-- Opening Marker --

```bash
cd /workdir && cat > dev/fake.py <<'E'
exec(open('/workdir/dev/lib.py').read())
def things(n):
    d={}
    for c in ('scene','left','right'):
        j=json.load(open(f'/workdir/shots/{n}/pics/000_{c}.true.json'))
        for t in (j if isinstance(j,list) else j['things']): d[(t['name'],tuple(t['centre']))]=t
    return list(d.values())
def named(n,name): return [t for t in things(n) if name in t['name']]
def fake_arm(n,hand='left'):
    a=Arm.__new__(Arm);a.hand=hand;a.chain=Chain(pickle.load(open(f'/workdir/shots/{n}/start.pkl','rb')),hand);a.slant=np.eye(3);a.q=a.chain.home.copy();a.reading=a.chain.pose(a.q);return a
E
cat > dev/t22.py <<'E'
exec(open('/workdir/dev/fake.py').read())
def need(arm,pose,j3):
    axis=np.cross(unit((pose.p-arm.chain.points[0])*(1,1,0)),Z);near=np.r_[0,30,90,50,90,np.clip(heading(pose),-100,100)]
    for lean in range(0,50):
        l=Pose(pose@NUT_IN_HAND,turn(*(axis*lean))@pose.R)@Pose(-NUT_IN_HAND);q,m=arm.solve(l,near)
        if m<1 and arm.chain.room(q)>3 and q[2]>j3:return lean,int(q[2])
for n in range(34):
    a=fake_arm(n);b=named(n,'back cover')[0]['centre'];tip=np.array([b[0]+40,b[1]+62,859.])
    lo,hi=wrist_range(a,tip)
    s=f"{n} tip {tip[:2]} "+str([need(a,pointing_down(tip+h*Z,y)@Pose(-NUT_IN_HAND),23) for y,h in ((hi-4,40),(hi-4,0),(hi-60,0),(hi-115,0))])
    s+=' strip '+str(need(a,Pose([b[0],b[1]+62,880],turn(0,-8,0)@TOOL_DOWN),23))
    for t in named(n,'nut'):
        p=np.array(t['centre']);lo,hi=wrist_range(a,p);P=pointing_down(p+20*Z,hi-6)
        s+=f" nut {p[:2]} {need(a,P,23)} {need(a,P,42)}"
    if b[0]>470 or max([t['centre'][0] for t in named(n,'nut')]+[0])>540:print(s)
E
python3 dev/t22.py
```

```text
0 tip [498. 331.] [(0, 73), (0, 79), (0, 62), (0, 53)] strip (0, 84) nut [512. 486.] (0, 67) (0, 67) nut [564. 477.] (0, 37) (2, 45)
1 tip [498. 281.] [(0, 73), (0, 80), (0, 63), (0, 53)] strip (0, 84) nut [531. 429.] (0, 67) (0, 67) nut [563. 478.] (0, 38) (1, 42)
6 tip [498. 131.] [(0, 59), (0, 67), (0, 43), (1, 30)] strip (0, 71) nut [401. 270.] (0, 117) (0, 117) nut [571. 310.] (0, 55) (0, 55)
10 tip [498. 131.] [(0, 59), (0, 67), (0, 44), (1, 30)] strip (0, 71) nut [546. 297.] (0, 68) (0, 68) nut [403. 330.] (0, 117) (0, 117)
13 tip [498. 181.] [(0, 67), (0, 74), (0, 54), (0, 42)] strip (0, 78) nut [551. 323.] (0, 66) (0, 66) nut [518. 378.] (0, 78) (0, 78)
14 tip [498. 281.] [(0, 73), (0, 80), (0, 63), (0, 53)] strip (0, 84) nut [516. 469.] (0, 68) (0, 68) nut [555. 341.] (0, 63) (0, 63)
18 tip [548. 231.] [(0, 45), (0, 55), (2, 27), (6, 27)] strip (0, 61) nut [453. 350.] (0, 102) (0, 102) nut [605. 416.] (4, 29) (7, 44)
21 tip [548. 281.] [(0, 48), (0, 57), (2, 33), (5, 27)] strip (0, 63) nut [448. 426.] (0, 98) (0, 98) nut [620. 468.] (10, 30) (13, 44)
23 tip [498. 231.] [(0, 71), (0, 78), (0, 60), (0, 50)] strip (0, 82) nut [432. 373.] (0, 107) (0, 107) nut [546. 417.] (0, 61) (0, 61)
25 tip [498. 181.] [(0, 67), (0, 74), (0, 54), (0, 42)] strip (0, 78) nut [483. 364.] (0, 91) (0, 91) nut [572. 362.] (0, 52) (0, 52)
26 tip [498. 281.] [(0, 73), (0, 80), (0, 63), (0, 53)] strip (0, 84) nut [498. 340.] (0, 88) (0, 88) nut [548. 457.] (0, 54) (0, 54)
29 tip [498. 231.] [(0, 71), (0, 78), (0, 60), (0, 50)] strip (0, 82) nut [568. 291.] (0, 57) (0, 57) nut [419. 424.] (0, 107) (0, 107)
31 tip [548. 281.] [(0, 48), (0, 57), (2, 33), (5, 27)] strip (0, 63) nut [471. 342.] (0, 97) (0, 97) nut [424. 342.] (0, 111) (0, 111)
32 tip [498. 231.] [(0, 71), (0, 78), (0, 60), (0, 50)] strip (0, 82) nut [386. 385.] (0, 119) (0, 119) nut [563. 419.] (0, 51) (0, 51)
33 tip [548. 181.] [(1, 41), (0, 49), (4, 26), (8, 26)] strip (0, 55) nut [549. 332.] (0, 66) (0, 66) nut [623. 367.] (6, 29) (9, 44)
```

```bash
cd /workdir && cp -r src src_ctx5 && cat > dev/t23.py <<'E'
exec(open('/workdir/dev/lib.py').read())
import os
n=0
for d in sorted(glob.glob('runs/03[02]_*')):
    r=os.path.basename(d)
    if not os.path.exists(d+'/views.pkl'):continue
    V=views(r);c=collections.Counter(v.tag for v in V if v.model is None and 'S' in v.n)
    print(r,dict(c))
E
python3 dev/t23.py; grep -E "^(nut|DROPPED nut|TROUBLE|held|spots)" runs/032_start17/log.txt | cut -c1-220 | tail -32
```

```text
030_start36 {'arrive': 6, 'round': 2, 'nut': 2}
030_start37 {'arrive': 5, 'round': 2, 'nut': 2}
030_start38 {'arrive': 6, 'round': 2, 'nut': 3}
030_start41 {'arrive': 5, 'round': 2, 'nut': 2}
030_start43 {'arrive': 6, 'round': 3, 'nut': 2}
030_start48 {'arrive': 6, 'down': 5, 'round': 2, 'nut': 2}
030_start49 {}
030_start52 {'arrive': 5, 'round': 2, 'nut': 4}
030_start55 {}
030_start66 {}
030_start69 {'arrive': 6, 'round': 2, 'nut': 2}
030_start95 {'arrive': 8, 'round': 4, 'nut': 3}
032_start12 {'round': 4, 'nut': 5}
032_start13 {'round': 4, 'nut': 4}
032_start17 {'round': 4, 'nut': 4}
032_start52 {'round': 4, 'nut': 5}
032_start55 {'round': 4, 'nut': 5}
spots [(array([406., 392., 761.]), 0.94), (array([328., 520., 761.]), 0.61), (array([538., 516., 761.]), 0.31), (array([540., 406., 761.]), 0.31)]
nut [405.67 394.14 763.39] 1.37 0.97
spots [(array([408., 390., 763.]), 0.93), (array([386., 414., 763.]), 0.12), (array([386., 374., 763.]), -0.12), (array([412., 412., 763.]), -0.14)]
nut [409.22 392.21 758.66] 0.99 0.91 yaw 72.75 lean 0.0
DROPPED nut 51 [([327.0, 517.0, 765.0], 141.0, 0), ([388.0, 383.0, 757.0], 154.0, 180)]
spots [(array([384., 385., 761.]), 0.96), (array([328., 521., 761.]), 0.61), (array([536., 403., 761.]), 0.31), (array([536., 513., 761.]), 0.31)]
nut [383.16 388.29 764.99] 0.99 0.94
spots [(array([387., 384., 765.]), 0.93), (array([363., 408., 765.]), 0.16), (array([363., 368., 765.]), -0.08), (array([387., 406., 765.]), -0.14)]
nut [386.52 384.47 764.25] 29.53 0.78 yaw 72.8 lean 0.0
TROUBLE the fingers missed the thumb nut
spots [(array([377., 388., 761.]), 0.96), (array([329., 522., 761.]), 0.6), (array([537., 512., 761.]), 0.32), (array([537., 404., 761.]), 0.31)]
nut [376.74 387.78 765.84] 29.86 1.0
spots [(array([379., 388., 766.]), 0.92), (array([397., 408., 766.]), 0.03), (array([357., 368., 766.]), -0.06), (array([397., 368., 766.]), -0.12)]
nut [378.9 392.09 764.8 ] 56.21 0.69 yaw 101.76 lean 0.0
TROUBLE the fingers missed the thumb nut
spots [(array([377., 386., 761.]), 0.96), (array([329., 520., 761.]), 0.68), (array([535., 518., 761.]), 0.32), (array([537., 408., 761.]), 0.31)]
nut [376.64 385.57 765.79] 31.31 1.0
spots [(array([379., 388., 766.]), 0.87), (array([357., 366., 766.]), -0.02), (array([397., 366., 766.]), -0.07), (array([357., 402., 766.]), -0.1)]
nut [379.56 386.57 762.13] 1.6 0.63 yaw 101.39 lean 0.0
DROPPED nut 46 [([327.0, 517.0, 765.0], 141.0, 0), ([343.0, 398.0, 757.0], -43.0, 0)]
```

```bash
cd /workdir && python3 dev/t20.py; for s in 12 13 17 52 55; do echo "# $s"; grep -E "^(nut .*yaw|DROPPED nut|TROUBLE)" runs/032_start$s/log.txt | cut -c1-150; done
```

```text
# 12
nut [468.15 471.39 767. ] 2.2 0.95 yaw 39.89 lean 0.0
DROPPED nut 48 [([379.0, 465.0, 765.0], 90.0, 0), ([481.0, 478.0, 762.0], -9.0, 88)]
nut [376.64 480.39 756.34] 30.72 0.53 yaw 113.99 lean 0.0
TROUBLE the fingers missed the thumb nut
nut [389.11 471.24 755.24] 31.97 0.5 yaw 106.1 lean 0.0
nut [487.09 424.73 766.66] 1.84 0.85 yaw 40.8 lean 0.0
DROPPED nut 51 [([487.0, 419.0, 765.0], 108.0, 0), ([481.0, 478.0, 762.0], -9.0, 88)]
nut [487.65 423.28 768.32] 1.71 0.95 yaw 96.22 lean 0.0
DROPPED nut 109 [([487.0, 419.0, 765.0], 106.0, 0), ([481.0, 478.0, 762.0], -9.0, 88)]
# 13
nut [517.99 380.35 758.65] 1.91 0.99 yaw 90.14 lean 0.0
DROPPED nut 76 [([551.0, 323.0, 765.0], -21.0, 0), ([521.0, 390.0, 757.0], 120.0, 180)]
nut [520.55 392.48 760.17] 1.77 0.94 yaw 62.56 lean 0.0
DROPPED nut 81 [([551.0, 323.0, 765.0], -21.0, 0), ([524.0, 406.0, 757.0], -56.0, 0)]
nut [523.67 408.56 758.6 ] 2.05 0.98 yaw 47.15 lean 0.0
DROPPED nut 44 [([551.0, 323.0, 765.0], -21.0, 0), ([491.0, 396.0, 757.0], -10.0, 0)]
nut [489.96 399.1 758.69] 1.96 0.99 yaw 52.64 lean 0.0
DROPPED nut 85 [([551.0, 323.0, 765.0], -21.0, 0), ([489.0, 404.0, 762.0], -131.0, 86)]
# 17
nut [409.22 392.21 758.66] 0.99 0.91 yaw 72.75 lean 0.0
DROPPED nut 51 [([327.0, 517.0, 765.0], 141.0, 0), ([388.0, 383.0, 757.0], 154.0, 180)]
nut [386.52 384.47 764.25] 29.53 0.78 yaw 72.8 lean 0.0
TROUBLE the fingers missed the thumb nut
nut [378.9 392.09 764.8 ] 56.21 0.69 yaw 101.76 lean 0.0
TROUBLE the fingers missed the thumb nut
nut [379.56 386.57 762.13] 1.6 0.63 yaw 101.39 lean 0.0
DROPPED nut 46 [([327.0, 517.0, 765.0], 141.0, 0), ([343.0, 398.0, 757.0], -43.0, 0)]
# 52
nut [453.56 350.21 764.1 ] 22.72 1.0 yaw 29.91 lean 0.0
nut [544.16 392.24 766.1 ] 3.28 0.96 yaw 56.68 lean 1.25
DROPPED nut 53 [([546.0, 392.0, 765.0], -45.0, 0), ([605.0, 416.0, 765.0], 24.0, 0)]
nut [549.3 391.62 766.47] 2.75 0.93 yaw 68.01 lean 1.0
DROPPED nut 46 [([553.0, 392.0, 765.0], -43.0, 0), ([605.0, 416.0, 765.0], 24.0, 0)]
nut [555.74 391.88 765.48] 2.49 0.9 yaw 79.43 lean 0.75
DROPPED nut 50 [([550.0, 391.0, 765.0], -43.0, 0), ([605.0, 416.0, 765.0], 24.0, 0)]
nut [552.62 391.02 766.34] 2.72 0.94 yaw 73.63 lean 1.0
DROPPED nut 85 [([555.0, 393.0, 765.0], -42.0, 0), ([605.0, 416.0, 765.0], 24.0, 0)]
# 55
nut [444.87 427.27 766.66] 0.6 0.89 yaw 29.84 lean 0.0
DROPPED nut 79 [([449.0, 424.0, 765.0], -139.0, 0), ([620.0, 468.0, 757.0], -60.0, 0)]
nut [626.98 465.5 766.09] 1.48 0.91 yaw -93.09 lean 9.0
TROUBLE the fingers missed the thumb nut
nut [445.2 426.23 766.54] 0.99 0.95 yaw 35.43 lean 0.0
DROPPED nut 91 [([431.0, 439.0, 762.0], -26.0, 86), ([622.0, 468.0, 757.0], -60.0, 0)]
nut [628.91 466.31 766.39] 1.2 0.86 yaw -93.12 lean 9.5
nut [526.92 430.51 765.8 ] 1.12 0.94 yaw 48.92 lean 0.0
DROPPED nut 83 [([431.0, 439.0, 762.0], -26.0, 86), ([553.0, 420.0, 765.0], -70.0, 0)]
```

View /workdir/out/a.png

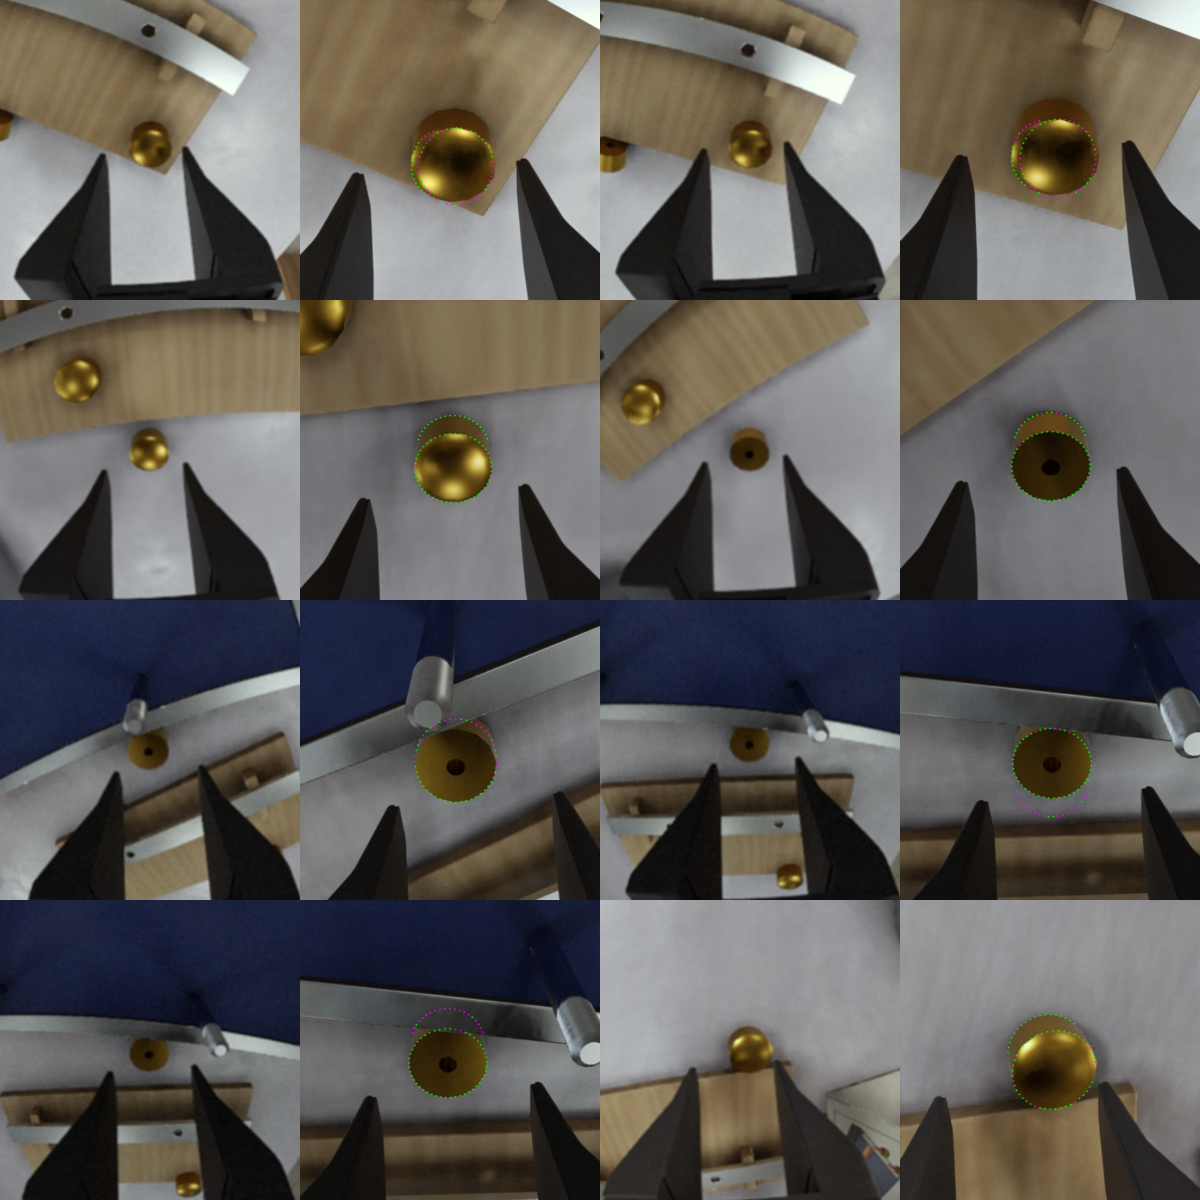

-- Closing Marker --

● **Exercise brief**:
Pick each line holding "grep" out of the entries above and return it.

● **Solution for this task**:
python3 dev/t23.py; grep -E "^(nut|DROPPED nut|TROUBLE|held|spots)" runs/032_start17/log.txt | cut -c1-220 | tail -32
cd /workdir && python3 dev/t20.py; for s in 12 13 17 52 55; do echo "# $s"; grep -E "^(nut .*yaw|DROPPED nut|TROUBLE)" runs/032_start$s/log.txt | cut -c1-150; done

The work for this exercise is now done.